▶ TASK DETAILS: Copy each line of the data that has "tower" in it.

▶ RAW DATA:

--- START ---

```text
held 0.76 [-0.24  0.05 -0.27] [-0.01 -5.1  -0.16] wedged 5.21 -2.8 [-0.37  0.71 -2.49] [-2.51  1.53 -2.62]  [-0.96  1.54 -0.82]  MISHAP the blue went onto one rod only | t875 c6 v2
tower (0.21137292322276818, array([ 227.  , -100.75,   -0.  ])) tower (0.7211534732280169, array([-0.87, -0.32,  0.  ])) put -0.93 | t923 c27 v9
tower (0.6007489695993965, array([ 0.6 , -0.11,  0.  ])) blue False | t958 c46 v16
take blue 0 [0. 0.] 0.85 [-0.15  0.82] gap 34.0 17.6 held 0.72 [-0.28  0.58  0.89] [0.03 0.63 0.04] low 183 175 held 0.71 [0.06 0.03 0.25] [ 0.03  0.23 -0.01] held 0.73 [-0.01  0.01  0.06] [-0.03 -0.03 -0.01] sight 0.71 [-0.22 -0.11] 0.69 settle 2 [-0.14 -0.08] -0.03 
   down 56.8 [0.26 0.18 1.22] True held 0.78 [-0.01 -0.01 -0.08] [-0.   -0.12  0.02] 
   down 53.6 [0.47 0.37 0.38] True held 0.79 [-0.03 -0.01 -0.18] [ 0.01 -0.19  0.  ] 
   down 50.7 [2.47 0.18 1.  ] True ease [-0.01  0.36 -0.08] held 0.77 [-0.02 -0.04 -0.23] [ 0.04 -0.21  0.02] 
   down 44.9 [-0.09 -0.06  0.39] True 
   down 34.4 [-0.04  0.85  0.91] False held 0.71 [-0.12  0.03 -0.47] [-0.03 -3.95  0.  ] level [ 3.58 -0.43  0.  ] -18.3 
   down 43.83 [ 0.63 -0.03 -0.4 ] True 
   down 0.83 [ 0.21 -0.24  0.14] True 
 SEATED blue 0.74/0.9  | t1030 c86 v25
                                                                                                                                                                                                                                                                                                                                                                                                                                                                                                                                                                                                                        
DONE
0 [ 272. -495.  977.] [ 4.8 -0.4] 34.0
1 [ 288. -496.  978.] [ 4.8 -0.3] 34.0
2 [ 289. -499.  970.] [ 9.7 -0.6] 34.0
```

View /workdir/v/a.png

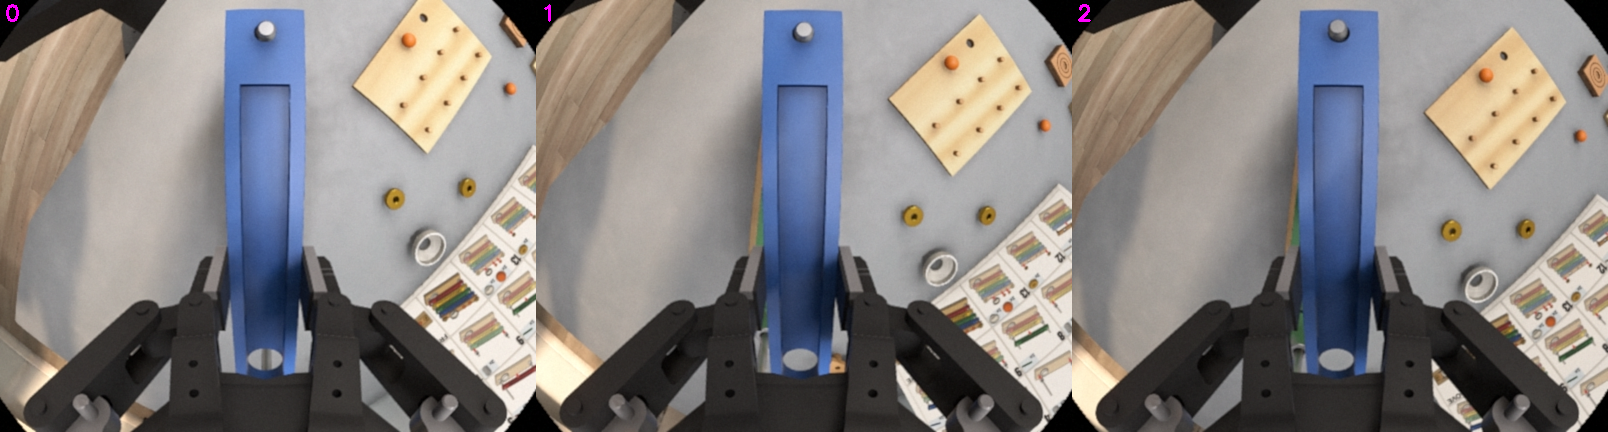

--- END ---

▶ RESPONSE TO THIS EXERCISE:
tower (0.21137292322276818, array([ 227.  , -100.75,   -0.  ])) tower (0.7211534732280169, array([-0.87, -0.32,  0.  ])) put -0.93 | t923 c27 v9
tower (0.6007489695993965, array([ 0.6 , -0.11,  0.  ])) blue False | t958 c46 v16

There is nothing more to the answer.